帮家里劳作一天的孩童来到村口,在专门晒谷子的那块水泥地上丢沙包、踢毽子。
江泛月眼尖,一眼就认出来,那些沙包和毽子都是她做的。
她扯了扯姚容的衣角。
姚容顺着她的目光看过去,了然道:“看来他们都很喜欢你做的玩具。”
江泛月轻轻弯唇,心中陡然升起一股满足感来。
回到家里,江泛月躺在床上,提出让姚容教她做木工,如果她也学会了,就能和姚容一起做玩具。
“你才十二岁,还不到考虑赚钱的时候。”
“可我闲着也是闲着。”
“那就多温习功课。”
江泛月很倔强:“现在在放假,之前老师教的功课我都掌握了。我现在只想学木工。”
姚容问:“你学木工,是因为对做玩具这件事感兴趣,还是单纯想赚钱?”
江泛月绞了绞衣角:“想赚钱。”
还有……
可以获得成就感。
看着村里那些孩子在玩她做的沙包和毽子,江泛月感到由衷的快乐。
“做木工是件很辛苦的事情——”瞧见江泛月想说话,姚容温和又无奈地打断她,“我知道,你想说你能吃苦。但是做木工不仅仅是能吃苦就行了,你想要做到我这种熟练程度,至少要学个好几年。而且,你觉得我们的摊子能赚钱,只是因为有木工手艺吗?”
江泛月摇头:“是因为妈妈能设计出各式各样的玩具。但我要是学会了,以后妈妈就能专门负责设计,我来负责制作。”
姚容没有因为江泛月是个孩子,就觉得江泛月什么都不懂。
她笑了笑,向江泛月简单透露了自己后续的计划:“等积攒了一定的客户和口碑,我打算去市里租个店铺,自己开店当老板,专门负责设计玩具,再聘请几个熟练工来制作玩具。这个时间不会超过半年。你觉得是你做得好,还是那些已经学过很多年的人做得好?”
江泛月无言以对。
不过江泛月脑瓜子一转,又想到了一个好主意:“妈妈,那我可以跟你学习设计玩具吗?”
“学这个也是为了赚钱?”
江泛月想反驳,但张了张嘴,还是老老实实道:“是。”
“你当然可以跟我学,但我是野路子出身,你要是真的打算把它当成一门事业,就应该好好读书,将来报考这方面的专业。不过等你读完大学出来,至少也要十年以后了。
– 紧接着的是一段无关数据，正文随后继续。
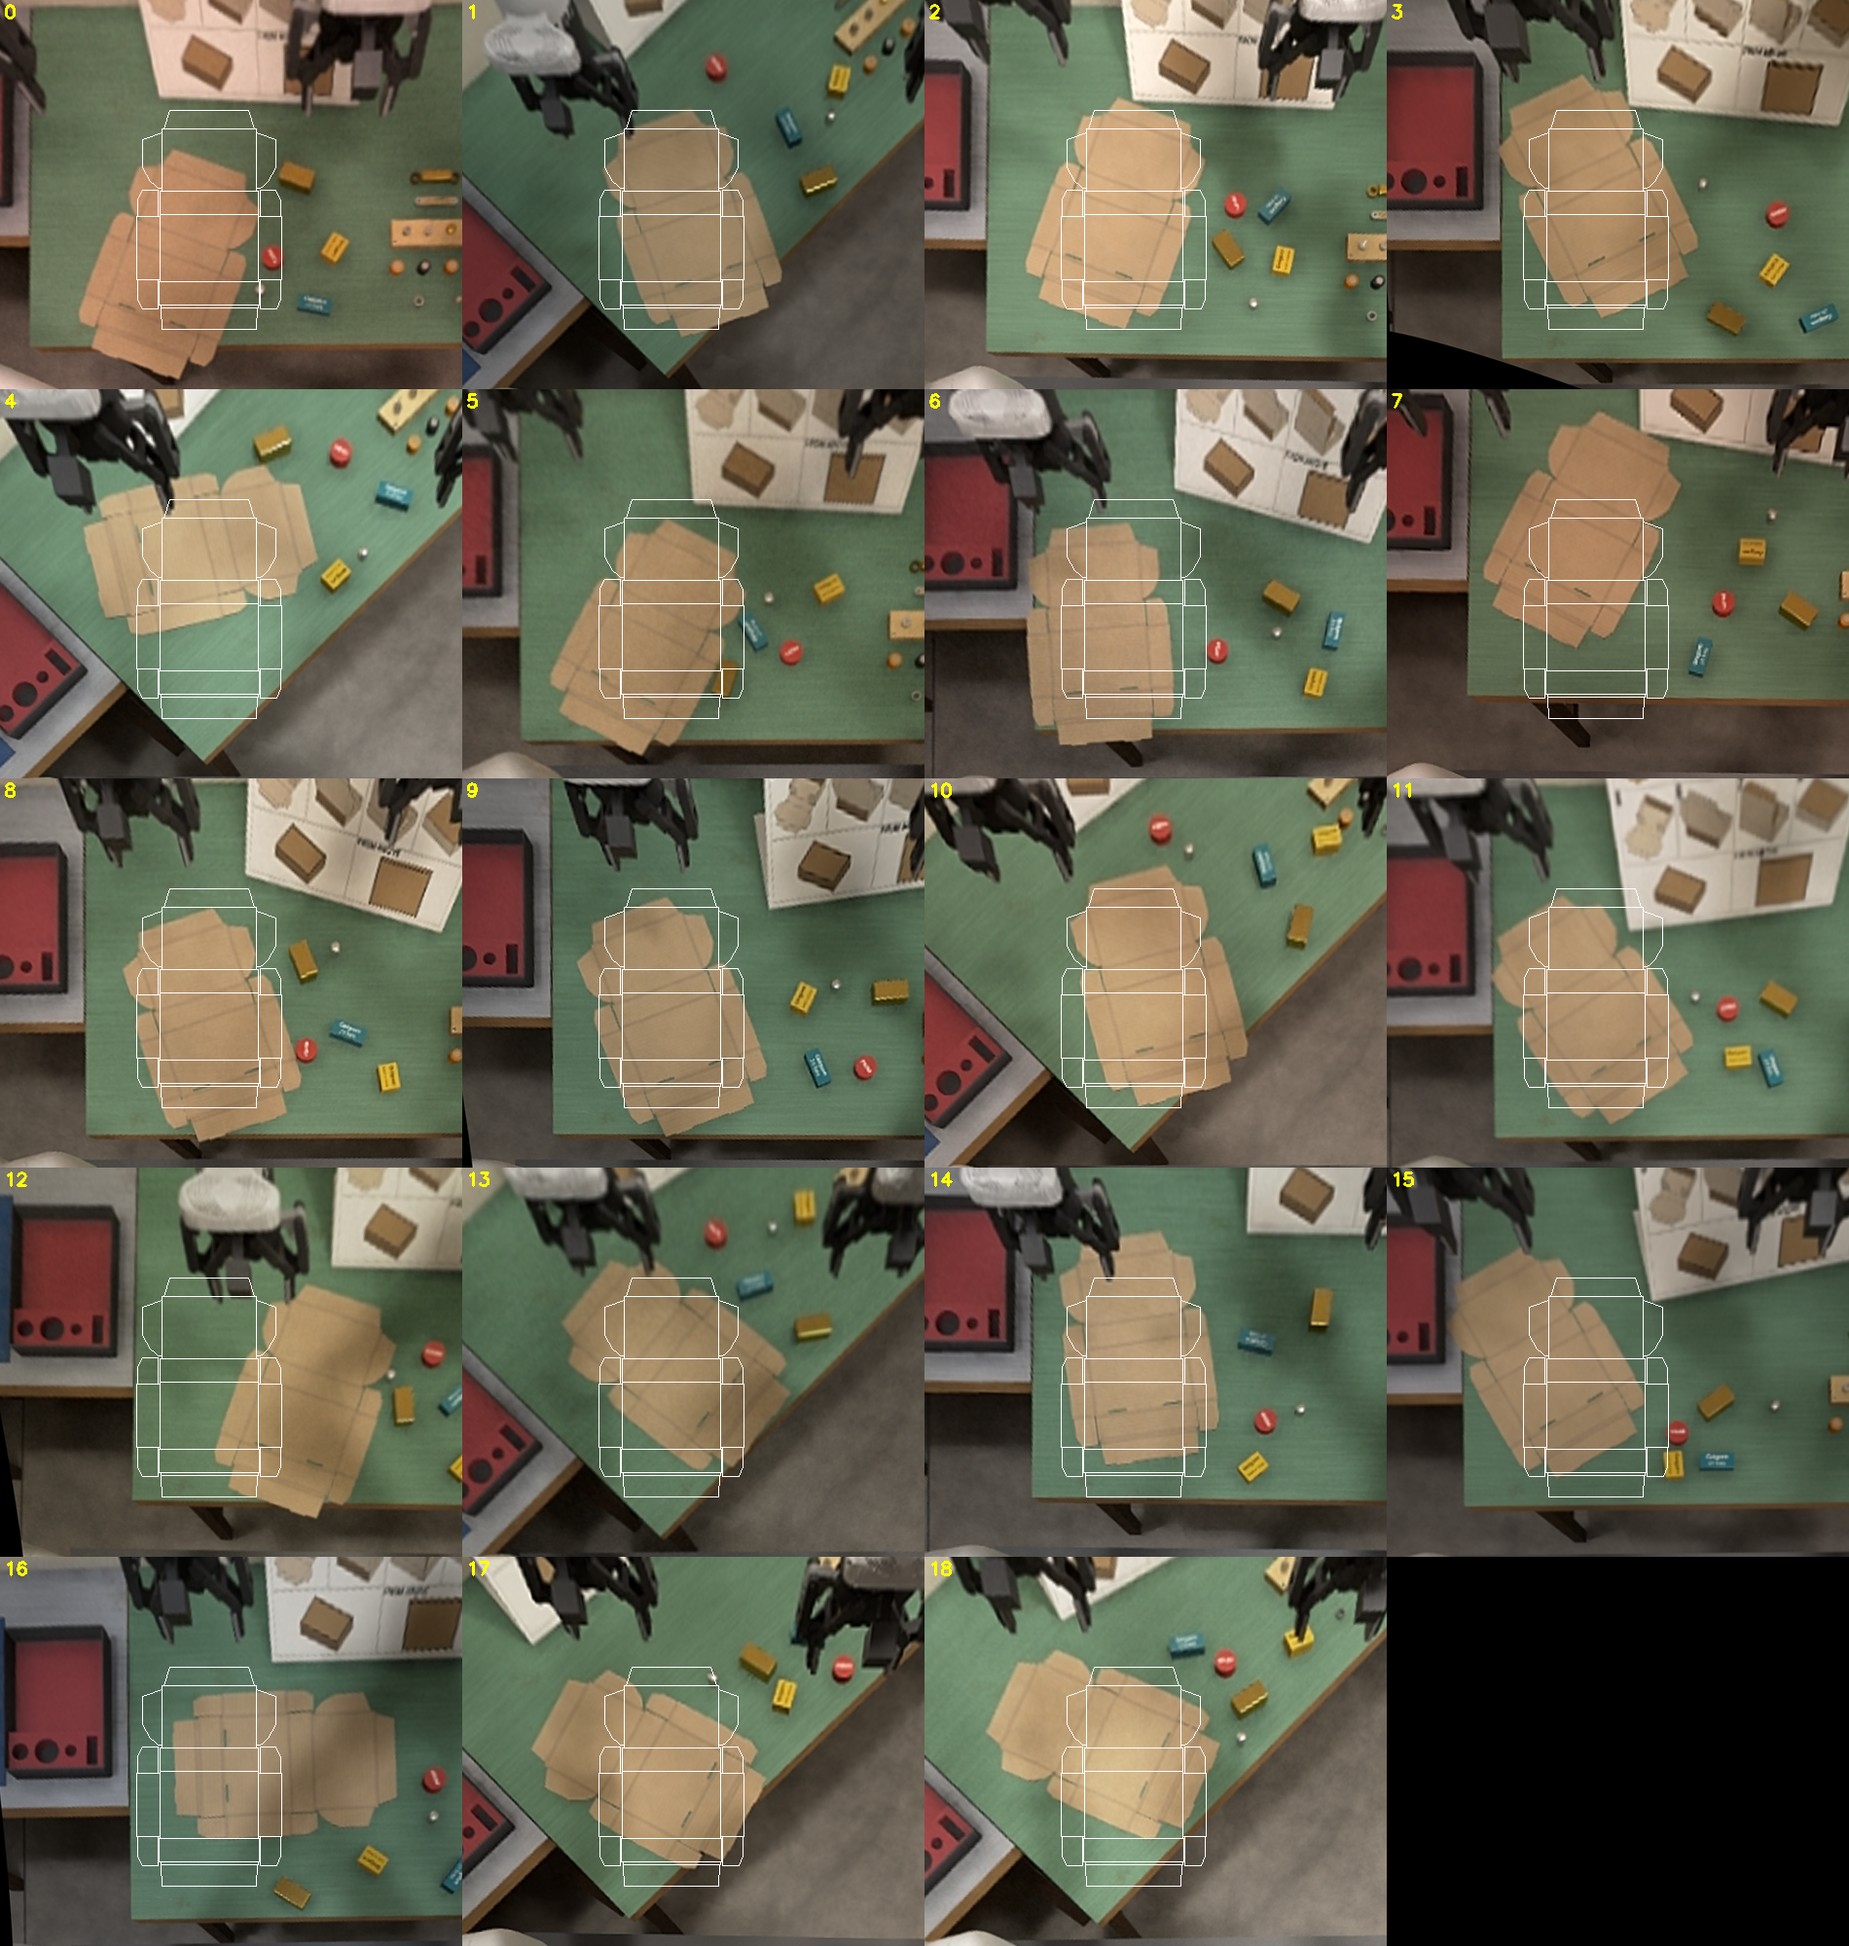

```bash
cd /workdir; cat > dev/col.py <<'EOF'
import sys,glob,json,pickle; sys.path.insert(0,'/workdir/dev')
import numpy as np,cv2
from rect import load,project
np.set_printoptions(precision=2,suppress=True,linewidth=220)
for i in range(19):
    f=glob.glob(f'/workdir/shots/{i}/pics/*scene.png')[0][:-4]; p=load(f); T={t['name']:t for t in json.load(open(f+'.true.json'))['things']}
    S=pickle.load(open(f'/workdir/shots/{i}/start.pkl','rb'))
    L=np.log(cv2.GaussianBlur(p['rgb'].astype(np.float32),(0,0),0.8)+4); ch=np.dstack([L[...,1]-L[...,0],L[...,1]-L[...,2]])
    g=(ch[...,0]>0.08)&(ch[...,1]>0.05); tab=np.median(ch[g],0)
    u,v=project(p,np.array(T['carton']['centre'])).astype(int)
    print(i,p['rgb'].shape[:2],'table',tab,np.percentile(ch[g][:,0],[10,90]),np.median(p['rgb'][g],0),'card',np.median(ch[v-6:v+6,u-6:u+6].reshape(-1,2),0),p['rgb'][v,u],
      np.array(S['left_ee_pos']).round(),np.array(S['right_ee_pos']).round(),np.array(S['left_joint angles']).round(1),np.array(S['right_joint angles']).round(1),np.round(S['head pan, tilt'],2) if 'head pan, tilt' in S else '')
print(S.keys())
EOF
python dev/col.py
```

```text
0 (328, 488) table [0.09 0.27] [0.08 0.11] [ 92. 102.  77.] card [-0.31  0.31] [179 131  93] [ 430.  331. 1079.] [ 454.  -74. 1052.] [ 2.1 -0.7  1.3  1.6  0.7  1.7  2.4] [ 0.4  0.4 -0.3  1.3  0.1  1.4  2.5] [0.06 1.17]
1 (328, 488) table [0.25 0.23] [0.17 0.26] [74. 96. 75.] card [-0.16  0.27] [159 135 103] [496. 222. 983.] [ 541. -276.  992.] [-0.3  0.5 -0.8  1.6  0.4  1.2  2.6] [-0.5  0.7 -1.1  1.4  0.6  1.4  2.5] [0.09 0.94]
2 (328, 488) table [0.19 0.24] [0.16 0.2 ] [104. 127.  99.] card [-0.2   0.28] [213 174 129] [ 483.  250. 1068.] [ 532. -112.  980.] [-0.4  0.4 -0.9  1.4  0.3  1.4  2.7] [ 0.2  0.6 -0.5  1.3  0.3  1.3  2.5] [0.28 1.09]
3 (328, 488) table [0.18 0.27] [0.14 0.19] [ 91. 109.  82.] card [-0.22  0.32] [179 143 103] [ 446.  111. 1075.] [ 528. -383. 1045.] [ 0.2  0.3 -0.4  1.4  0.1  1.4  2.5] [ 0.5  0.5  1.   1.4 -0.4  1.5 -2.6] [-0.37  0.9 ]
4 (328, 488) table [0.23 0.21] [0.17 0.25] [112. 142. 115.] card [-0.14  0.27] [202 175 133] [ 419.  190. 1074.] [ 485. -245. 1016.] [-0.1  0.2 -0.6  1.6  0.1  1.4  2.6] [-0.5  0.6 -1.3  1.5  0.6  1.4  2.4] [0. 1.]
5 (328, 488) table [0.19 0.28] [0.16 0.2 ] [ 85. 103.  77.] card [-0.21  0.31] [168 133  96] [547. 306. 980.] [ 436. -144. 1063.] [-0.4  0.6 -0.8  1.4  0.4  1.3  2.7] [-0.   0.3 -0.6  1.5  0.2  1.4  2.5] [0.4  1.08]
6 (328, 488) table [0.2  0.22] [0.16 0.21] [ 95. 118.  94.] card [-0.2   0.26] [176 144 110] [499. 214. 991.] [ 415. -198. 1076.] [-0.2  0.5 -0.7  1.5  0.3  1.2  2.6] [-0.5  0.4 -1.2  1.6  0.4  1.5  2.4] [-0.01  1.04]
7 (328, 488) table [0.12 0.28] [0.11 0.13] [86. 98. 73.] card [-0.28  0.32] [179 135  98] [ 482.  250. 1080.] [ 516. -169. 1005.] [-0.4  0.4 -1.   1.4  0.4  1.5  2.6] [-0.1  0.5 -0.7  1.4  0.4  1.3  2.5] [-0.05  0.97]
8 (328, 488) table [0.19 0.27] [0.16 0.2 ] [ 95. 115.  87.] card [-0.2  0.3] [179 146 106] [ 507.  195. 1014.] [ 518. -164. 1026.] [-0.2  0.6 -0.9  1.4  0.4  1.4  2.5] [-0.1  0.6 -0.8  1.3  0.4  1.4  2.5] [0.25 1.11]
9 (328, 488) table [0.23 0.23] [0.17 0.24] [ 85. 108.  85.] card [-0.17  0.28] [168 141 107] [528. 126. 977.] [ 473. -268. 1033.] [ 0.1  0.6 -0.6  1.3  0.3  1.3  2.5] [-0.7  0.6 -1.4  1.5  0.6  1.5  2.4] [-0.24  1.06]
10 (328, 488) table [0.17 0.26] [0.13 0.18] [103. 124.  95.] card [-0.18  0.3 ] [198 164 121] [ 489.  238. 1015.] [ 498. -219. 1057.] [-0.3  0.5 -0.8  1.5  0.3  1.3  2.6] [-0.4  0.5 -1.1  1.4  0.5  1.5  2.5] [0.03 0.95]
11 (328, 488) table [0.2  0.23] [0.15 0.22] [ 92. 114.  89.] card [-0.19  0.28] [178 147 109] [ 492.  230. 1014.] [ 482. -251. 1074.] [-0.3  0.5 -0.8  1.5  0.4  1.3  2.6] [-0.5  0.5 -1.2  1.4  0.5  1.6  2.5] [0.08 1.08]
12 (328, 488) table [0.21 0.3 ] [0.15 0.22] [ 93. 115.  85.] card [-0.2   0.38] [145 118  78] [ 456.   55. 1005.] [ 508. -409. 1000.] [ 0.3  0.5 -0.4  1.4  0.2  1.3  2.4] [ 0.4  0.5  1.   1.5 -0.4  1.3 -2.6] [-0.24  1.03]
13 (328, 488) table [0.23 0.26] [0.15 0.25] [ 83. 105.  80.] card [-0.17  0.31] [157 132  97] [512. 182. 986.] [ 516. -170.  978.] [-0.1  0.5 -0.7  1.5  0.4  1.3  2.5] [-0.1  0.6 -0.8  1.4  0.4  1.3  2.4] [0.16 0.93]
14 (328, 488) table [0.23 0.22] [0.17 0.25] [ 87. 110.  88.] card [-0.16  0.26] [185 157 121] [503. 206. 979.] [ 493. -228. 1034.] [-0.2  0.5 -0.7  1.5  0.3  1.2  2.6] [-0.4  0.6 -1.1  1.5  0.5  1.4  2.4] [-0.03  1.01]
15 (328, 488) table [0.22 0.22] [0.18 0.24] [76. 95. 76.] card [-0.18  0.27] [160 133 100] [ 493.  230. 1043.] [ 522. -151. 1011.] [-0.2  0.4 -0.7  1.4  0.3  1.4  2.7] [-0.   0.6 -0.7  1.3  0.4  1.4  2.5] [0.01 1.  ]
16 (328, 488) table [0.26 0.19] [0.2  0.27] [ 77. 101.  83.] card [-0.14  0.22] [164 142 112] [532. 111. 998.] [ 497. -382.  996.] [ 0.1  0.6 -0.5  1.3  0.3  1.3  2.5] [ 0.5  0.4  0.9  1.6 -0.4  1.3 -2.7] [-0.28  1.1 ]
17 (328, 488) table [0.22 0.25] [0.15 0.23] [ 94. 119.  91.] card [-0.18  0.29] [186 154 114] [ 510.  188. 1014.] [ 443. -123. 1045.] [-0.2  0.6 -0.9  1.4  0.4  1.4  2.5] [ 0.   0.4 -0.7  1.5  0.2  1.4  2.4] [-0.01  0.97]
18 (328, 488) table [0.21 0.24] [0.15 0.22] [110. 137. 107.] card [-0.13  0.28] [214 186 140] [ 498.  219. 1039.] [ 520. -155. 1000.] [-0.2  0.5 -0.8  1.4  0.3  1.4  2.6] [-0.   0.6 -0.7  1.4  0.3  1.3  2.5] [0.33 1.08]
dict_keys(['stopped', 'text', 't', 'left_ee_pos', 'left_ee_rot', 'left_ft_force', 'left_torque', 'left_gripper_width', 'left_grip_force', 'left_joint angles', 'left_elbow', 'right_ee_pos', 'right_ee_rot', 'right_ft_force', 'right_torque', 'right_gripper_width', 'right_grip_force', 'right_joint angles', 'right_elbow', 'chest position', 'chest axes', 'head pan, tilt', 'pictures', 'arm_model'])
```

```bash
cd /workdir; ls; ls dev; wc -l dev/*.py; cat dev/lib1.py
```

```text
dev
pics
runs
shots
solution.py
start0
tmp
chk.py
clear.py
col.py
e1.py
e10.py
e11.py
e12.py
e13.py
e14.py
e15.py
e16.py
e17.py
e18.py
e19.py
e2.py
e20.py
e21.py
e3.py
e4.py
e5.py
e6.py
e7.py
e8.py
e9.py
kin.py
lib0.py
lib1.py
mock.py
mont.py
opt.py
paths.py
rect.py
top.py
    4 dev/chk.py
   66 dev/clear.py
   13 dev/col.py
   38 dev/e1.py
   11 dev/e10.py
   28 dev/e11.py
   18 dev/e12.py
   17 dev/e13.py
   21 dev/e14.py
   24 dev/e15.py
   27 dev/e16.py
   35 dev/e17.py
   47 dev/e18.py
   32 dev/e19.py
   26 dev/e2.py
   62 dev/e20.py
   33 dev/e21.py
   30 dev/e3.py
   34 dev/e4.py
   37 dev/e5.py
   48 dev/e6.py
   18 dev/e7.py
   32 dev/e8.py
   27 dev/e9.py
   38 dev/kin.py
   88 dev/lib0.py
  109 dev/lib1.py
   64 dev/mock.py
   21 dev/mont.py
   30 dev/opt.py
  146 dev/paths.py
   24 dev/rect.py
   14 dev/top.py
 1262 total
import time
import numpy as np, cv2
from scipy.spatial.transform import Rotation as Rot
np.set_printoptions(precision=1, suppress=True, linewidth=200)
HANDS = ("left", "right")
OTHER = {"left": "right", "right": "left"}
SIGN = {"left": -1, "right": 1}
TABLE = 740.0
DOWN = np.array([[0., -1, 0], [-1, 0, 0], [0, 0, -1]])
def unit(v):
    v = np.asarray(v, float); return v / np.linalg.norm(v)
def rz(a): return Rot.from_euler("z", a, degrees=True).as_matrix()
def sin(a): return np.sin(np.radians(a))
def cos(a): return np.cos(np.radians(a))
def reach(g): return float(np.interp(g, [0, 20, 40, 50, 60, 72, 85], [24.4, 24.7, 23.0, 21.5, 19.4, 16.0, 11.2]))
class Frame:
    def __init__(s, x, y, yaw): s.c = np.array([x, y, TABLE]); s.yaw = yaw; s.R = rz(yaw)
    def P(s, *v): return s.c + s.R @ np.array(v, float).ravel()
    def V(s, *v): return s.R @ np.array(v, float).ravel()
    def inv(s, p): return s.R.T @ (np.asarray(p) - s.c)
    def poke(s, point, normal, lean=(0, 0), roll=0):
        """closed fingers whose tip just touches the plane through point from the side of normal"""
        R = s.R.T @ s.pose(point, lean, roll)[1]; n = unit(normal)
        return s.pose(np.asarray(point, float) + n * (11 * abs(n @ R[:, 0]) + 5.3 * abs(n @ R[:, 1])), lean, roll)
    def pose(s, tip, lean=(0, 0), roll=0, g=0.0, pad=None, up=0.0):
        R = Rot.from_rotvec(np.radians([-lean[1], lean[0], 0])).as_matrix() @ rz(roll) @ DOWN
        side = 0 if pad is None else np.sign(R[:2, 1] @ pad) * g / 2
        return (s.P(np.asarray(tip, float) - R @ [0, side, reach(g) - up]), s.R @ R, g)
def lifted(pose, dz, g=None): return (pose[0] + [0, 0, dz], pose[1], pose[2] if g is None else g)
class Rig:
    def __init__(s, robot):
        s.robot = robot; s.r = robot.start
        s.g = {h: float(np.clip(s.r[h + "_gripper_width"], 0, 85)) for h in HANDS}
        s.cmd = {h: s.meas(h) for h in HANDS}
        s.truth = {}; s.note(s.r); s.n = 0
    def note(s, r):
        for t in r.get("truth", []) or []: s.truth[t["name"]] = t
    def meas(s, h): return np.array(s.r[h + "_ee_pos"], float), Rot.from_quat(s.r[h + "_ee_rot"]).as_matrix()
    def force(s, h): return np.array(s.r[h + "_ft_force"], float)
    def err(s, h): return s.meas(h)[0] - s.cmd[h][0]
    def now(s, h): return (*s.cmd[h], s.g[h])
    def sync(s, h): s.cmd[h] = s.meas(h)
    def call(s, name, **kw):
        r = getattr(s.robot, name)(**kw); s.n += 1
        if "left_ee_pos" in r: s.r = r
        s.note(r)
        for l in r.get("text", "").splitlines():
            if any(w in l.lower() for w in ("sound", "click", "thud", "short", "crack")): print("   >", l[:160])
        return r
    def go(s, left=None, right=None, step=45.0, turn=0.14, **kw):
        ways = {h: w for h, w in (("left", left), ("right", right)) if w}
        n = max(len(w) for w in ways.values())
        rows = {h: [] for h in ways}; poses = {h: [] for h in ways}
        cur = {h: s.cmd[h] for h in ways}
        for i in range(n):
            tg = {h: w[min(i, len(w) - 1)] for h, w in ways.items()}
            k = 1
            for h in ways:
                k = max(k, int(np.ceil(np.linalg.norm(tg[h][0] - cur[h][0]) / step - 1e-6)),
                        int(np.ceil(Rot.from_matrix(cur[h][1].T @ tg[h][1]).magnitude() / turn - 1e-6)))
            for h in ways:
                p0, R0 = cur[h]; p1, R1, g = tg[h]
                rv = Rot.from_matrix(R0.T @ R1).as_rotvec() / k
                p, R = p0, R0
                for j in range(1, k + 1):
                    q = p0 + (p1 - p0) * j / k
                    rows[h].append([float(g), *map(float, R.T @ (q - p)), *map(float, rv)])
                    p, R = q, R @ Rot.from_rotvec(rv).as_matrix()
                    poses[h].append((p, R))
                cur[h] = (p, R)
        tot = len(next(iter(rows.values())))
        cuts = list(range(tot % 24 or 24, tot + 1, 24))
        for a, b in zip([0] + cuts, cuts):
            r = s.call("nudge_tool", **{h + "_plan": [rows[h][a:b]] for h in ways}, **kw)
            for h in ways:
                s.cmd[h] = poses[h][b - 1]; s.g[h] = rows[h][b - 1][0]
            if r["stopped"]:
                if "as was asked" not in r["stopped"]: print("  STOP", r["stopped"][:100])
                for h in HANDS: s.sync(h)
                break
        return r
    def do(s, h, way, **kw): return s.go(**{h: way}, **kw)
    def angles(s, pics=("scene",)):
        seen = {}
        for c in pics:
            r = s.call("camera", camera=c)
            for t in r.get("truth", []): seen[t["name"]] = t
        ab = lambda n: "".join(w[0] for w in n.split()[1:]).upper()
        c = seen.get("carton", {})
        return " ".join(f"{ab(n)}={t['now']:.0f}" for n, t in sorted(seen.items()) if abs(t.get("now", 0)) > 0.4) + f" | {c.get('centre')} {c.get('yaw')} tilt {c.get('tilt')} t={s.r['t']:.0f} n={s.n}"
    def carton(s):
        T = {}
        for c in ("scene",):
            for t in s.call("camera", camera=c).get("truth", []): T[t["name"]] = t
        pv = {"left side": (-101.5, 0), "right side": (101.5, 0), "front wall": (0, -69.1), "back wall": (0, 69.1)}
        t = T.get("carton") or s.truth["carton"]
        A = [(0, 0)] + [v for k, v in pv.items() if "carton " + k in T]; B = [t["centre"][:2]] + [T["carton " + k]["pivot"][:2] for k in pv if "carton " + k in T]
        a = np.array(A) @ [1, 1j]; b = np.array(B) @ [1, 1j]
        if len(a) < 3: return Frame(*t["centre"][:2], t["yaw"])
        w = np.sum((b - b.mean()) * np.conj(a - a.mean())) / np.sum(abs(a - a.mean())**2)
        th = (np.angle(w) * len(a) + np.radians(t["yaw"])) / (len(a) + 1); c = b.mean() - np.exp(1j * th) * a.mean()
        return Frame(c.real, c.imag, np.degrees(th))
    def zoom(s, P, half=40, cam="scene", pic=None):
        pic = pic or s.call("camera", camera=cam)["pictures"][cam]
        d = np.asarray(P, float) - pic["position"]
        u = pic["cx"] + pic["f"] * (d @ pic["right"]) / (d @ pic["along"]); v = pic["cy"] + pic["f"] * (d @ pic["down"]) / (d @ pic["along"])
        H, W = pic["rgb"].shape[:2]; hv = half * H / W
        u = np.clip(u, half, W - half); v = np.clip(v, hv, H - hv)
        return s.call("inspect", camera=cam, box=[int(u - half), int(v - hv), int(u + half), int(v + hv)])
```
”
江泛月震惊,十年以后?
“不能速成吗?”她小声道。
“除非你在这方面非常有天赋。”
江泛月颓然,放下了这个念头。
姚容摸了摸江泛月洗完头后翘起来的头发,也许是因为以前家里太缺钱了,江泛月的消费观念节俭,赚钱观念又很功利。
既然没办法马上改变她的观念,那不如加以引导一番。
“月月,赚钱的法子有很多,路从来都不是只有一条,我希望你能选一条你热爱的路,然后贯彻一生走下去。”
“热爱的路?”江泛月重复。
“你不是一直都很喜欢阅读和写作吗?真想快速赚钱,就多多研究写作,然后往出版社投稿,要是出版社选中了你的稿件,你就能赚稿费了。”
江泛月眼神瞬间黯淡下去。
担心被姚容看到她的神情,她悄悄背过身,装着打了个大大的哈欠:“妈妈,我困了。”
出版社选中她的稿件?
这怎么可能。
除了妈妈,才没有人会喜欢她写的东西。
而且妈妈的喜欢,很可能夹杂了鼓励的成分,并非单纯出于一个读者对故事的欣赏。
那天晚上之后,姚容没有再提过写作的事情,仿佛当时只是心血来潮,江泛月松了口气之余,又不免有几分空落落。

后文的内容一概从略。